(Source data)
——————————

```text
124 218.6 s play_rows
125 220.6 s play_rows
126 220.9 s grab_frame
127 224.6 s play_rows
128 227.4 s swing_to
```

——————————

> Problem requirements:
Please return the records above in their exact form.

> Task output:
```text
124 218.6 s play_rows
125 220.6 s play_rows
126 220.9 s grab_frame
127 224.6 s play_rows
128 227.4 s swing_to
```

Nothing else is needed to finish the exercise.